To tell Lenore she can’t do something or have something is like igniting a brush fire. This is woman who bought and sold with the sharks on Wall Street. She has more mink coats than minks do. Now she is retired and one mink coat has been made into a throw for her sofa. And she does what she calls “the Lord’s laundry.” She washes and irons the Corporal, the Purificator, and other altar linens for her local Catholic church. Which she has also redecorated. But her fierceness and doggedness have never taken a day off.
“You must see where Emily wrote, Melodie. You have to see her desk.” She gave the door a few more loud bangs and then shook the door knob. Silence. We tromped around to another entrance and started banging on this new found door. I began to imagine the reclusive Emily Dickinson hiding in her bedroom. Trembling against our loud rapping.
“Lenore, I think we should go.” All ready Emily was slowly coming alive to me. I didn’t want to frighten her.
“You’re going to see this, Melodie.” Lenore was undaunted.
Suddenly the door opened. Startled, we both leapt back. A young woman with a lovely sweet face peered out us. I looked contrite. Before the woman could tell us the obvious — that they are closed for the winter — Lenore began her sales pitch.
“I was here in the spring. And the minute I saw Emily Dickinson’s bedroom I knew my friend had to see it too.”
“I’m sorry but … ”
“She’s a writer.”
I tried to look like a writer.
“I can’t let…”
“It will mean so much to her. You know, an homage.”
“ . . . let you in . . . ”
“She’s come all the way from California to see where Emily Dickinson wrote.”
I tried to look as if I’d walked from Santa Barbara to Vermont.
“That’s how much it means to her. You know how difficult it is to fly these days.”
She smiled at us. “I’ll have to get permission. If you could come back in an hour. I’ll let you know if it’s okay or not.”
In exactly one hour we were inside the house. It was cold and eerily quite.
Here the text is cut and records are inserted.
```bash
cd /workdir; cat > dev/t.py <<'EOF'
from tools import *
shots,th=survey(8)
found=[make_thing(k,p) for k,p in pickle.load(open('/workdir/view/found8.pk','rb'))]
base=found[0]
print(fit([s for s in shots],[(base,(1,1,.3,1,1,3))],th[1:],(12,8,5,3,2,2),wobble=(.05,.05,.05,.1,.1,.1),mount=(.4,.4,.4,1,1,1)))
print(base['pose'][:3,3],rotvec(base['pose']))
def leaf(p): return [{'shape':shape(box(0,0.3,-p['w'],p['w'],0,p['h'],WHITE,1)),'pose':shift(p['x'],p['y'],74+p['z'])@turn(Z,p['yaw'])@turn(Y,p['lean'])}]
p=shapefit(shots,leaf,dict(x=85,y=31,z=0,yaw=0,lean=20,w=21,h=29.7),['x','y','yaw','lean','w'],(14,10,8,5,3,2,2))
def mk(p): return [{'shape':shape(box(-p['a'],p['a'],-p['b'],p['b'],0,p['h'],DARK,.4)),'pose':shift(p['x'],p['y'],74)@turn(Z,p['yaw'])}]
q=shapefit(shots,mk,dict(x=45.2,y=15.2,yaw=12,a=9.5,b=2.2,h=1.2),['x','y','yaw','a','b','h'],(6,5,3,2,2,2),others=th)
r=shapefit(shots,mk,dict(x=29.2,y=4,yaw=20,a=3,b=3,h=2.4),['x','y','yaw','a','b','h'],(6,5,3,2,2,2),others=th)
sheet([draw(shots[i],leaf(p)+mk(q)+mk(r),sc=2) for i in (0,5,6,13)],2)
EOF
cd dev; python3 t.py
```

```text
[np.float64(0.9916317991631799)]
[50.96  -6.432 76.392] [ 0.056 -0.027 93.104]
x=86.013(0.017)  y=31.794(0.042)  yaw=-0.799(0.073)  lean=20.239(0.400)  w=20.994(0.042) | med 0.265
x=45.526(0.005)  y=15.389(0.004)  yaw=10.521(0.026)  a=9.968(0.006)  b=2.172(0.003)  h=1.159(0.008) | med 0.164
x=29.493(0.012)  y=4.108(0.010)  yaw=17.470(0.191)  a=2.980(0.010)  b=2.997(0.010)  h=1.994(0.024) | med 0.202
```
The floor boards creaked as we made our way up the stairs to the top landing. And there in a glass case was the white dress that the very petite Emily often wore. On a cold winter day it looked as fresh as a linen sheet drying in a summer sun. On her long skirt she had sewn a big patch pocket. It was in this pocket that she stuffed her pieces of paper with her ideas jotted on them. The young woman led us into Emily’s bedroom. The three of us treaded softly as if she might be asleep on her narrow Spartan bed. As if we might wake her. A fireplace, long unused, was opposite the bed. And there it was. Under a large sash window was a small unvarnished straight legged table about the size of a bed stand. A plain wooden chair sat in front of it. Emily’s writing desk. It was surprising in its simplicity. There were no drawers, no locked secret places to hide her poems. I thought of the pocket on her dress. I placed my hand on the table and stared out the window over the snowy gardens to her brother’s house. A house where life was lived. This was her view. The table though sturdy, even puritanical, had a softness to the wood as if it might yield under the pressure of a pen.
“How could she create all those poems and not go anywhere?” Lenore asked.
The young woman shrugged. “We don’t have an answer for that.”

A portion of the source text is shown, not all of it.